Я узнал его тотчас, современного землепроходца, неустанного искателя, труженика и романтика: это он «со товарищи» еще совсем недавно протянул сюда, на первозданный берег, через трясины, тундру, тайгу, через заснеженные высоты полярного Урала мощную железнодорожную магистраль.
Это он «со товарищи» прослушал, простучал немерянные просторы земли тюменской.
Здесь, на пониженном выступе берега, где только малая группа деревьев — семь лиственниц, или, по-хантски, лабытнанги, — была для кочевников единственной приметой в пути, он построил большой современный город и развернул строительство мощного порта, к причалам которого будут швартоваться не одни лишь речные, но и океанские суда.
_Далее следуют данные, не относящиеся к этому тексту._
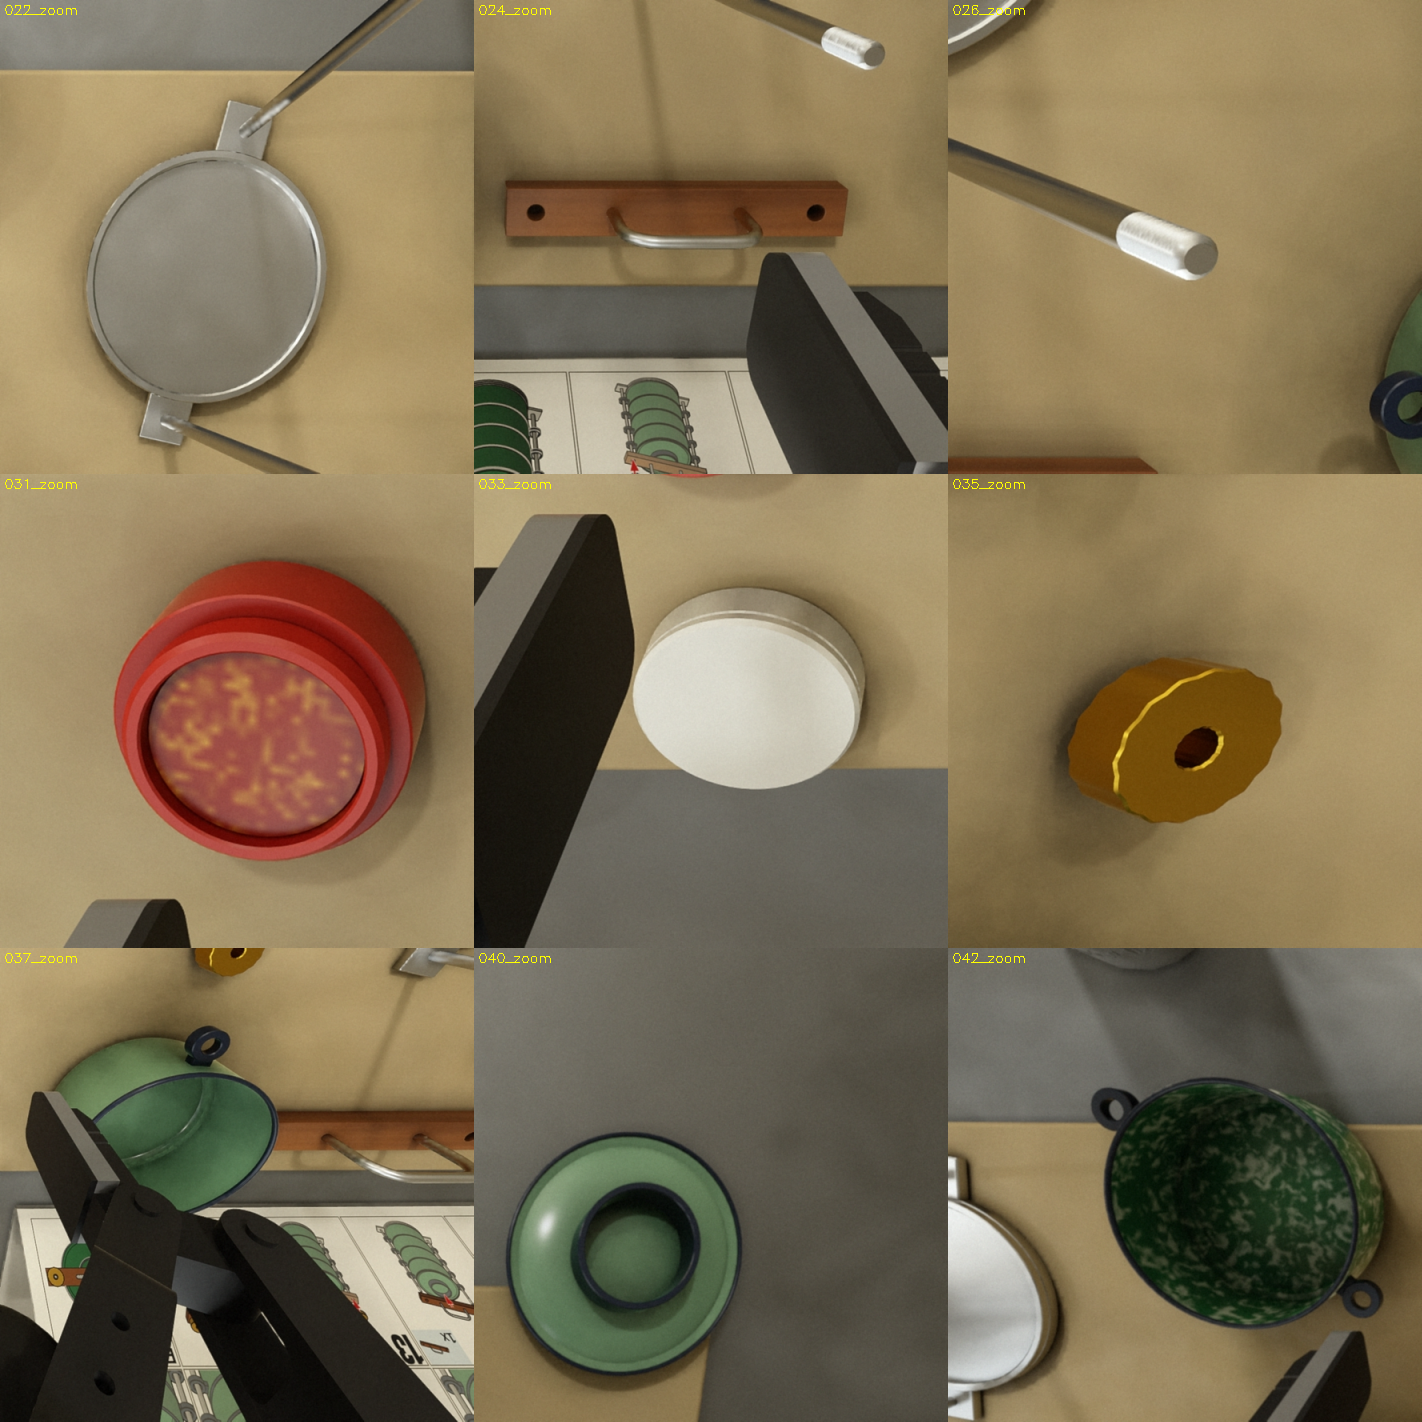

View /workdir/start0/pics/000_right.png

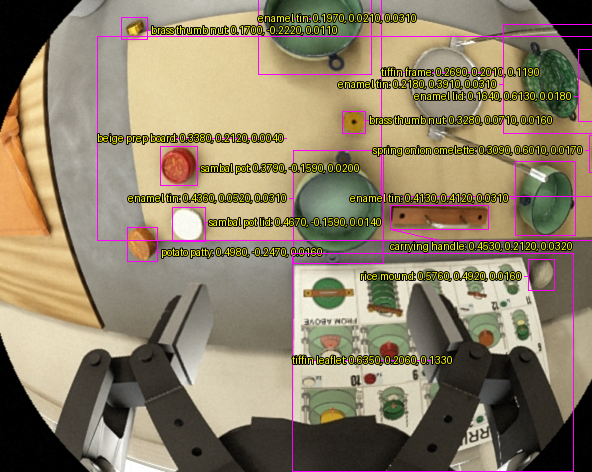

Семь лиственниц — Лабытнанги — сегодня это железная дорога от низовьев Оби в центр. Семь лиственниц — Лабытнанги — это и дорога к океану.
Что ж из того, что славный юноша — сибирский землепроходец — лишь привиделся мне, как образ песни? В добром краю сибирском я встречал очень много таких, как он, и уверен, что будет день, когда здесь, на берегу великой реки, этот юный искатель и строитель встанет в граните и бронзе.
Река и песня… Что в них сочеталось так неразделимо — ощущением силы и душевной шири? То ли река была поэтична, как песня, то ли песня так раздольна, как река?
Увлеченный, я не сразу заметил, как «снизу», следуя против течения на юг, из-за ближнего мыса выдвинулся на стрежень светлый силуэт теплохода. Он шел откуда-то с Обской губы, а быть может, и с океана, и окна его верхнего яруса, и круги иллюминаторов светились легкими, веселыми огнями, а с открытой палубы доносилась песня.